Gratitude and Grief During the Holidays

With the holidays upon us and the festivities and family gatherings beginning, there is a sense of gratitude for all that we have. I am particularly grateful for all the special moments shared between friends, colleagues, neighbors, and family members. I enjoy the holiday lunches, cookie exchanges with co-workers, the craft making and baking with grandchildren, the school holiday concerts, and decorations adorning the neighborhood.

However, during this time of year we need to make room for grief, too. Grief and gratitude can be present at the same time. As parents and grandparents, many of us feel a nostalgia for the holidays of the past and the people who are no longer a presence in the planning or parties. People may feel geographically isolated or separated by the death of a loved one or a cherished pet during the holidays.

Grief is a normal emotion that we, and our children, can be particularly aware of during times of celebration. It is interesting how that works. We wish we could share the celebration with the ones we miss. Grief is the longing for something or someone we no longer have. The holidays or other milestones can often remind us of our loss.

When we normalize grief and sadness by talking about something or someone we miss, it does not spoil the holiday spirit. Sharing and expressing emotions teaches meaning and increases positive coping.

Here are some ways we can share those tenderhearted moments and teach our children and grandchildren to have gratitude and to grieve well.

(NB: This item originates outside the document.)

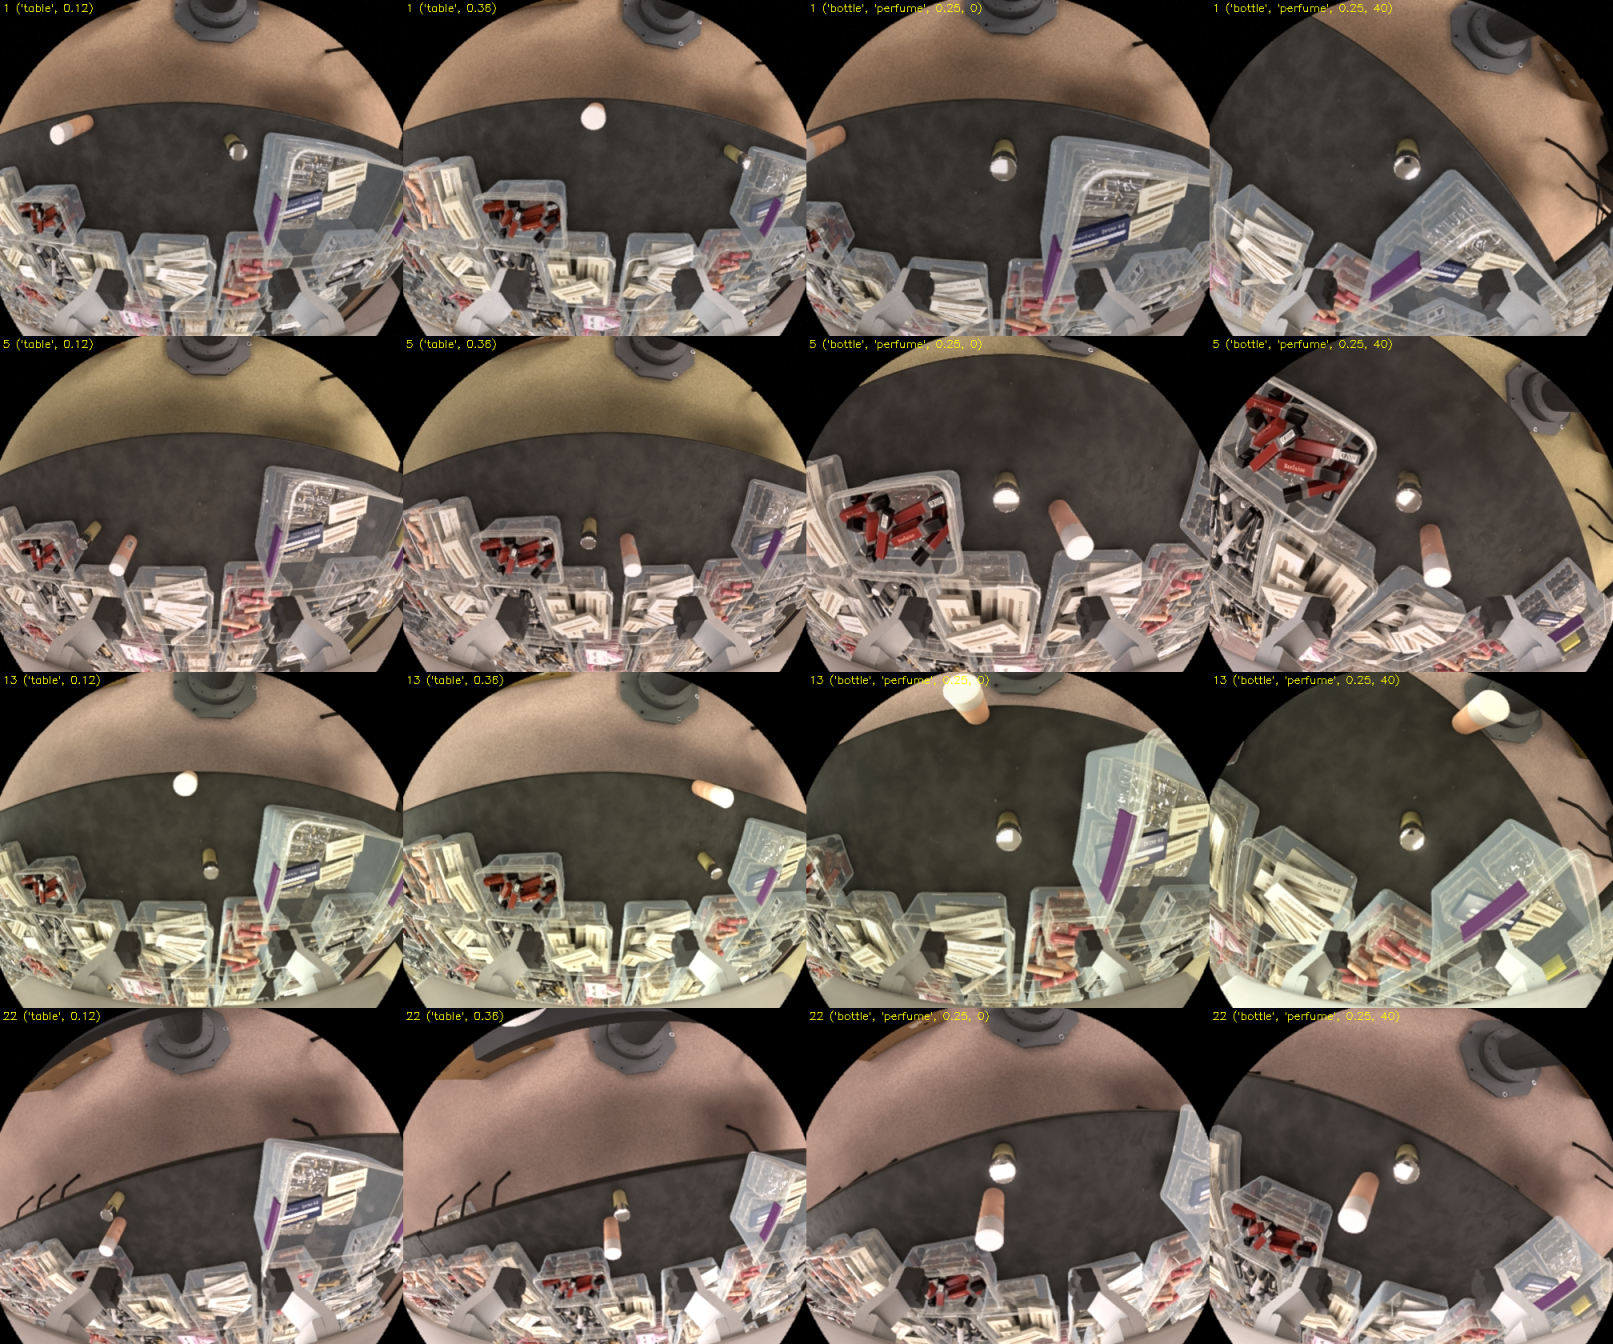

  • Tell your children stories about the “good old holidays.” What is the best gift you ever received? Share the excitement of a first snow, a tradition of cutting down a tree, or buying gifts for the less fortunate.
  • Teach your children a traditional family recipe or make up one of your own and name it after your current family. Make the dish and share it with a neighbor or friend.
  • If you decorate, look through ornaments and think about the origin of each item.
  • Create cards or send messages and pictures to a relative or friend living far away.
  • As a family, make a gratitude list or a list of meaningful memories from past holidays. Make a list of holiday adventures you would like to have in the future.
  • Watch holiday movies and read books together.
  • While tucking your young child into bed or saying goodnight to an older child, be sure to mention everything that you appreciate about them.

My granddaughter told me the other day, “The best part of the holidays is being with family.”

I have to agree, and I am grateful for my time with her and the memories that she will have in the not-so distant future. I am also happy that she wants to share my holiday nostalgia about “The good old days.”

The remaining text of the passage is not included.